I think we do lose interesting information in the process. Certainly the mapping class group is coarser than the diffeomorphism group. For instance, rotating a 2-sphere around an axis by a really small angle is essentially the same as the identity, but doing it a large number of times exhibits a nontrivial loop in the diffeomorphism group which the mapping class can't see. In other words $\pi_0$ doesn't know anything about $\pi_1$. Just because it's a lesser amount of information doesn't change it's being an interesting feature, though.
If we forget the fact we're talking about diffeomorphism groups for the moment, hypothetically someone could apply the same sort of skepticism to any topological invariant which blurs together things that are sufficiently close and then accepts the formal consequences of the blurring. One could ask, "why should I consider two points that are close together in a space approximately the same, why is that an interesting thing to do?" as a reaction to the idea of taking the $\pi_0$ of a space, but ultimately knowing how many connected components a space has seems like a pretty fundamental feature of the space doesn't it? 
Going back to the situation of topological groups of transformations on a space, consider how we think about smaller groups of transformations, namely Lie groups. Like, $\mathrm{O}(n)$ has two components - one for rotations, one for reflections, which are fundamentally different transformations.

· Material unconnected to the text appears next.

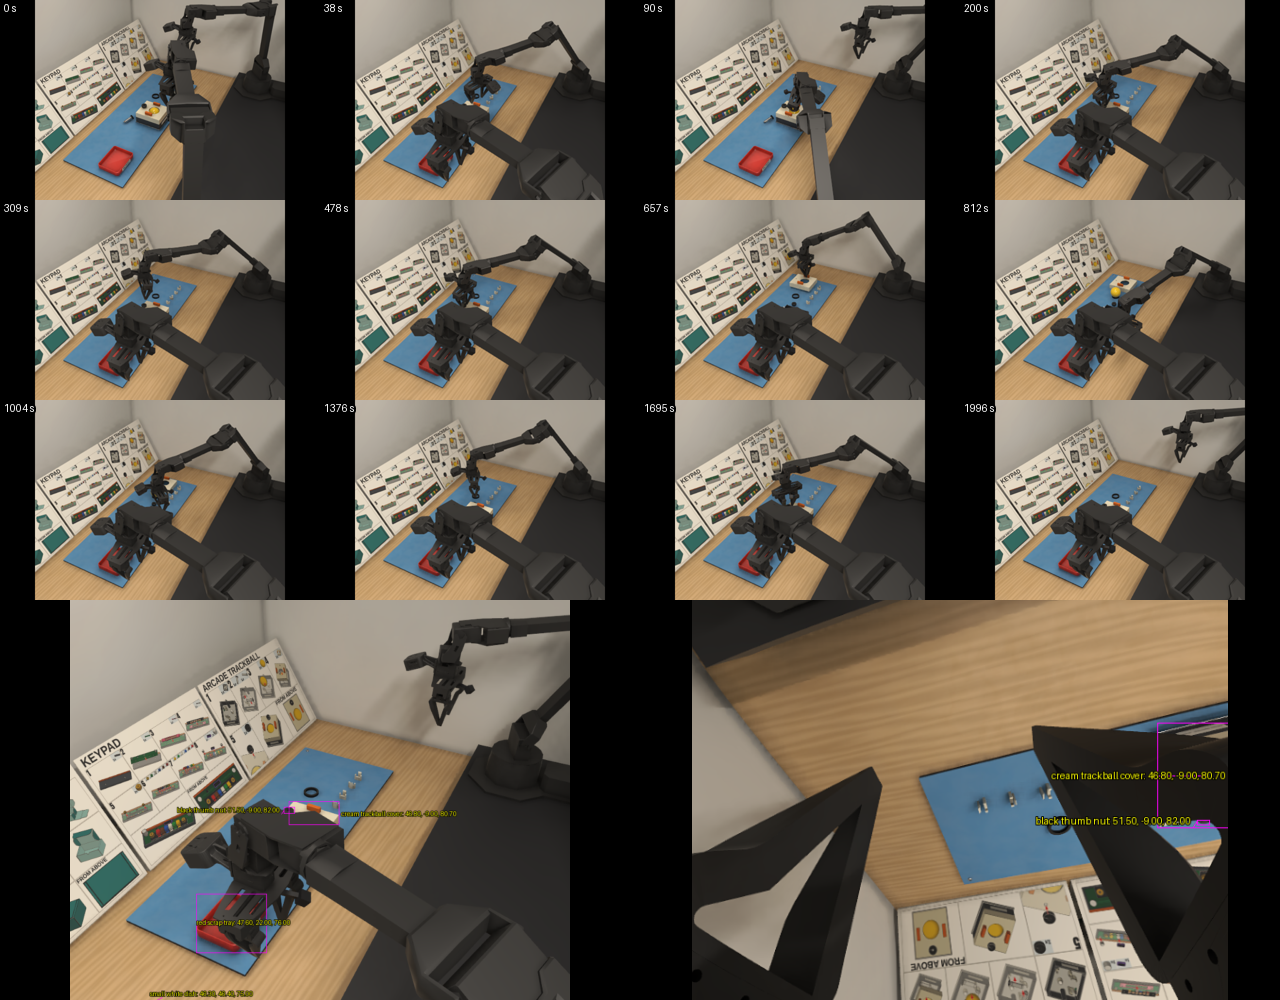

Indeed, an indefinite orthogonal group $\mathrm{O}(p,q)$ has four components, and it means something that $\pi_0$ looks like Klein four instead of cyclic order four.
A: To explain why this is interesting, let's look at an analysis of a particular case, namely $S = T^2$. 
From algebraic topology we learn about the homology functor, from which we deduce that there is a homomorphism
$$\text{Diff}^+(T^2) \to \text{Aut}(H_1(T^2;\mathbb{Z})) \approx \text{SL}(2,\mathbb{Z})
$$
Thinking about the construction of $T^2$ as the quotient $\mathbb{R}^2 / \mathbb{Z}^2$, and thinking about the fact that elements of the group $\text{SL}(2,\mathbb{Z})$ act on $\mathbb{R}^2$ preserving the orbits of the additive action of $\mathbb{Z}^2$, one quickly concludes that the above homomorphism is surjective.
Once you've gone that far, nothing is more natural from an algebraic perspective to ask: what is the kernel of that homomorphism? Because, once you figure out that the kernel is $\text{Diff}_0(T^2)$, you get an amazing theorem:
$$\text{MCG}(T^2) \approx \text{Diff}^+(T^2) / \text{Diff}_0(T^2) \approx \text{SL}(2,\mathbb{Z})
$$
And once you have that theorem in front of you, what is more natural than to generalize, and to ask "What can I say about $\text{Diff}^+(S)/\text{Diff}_0(S)$ in the general case?"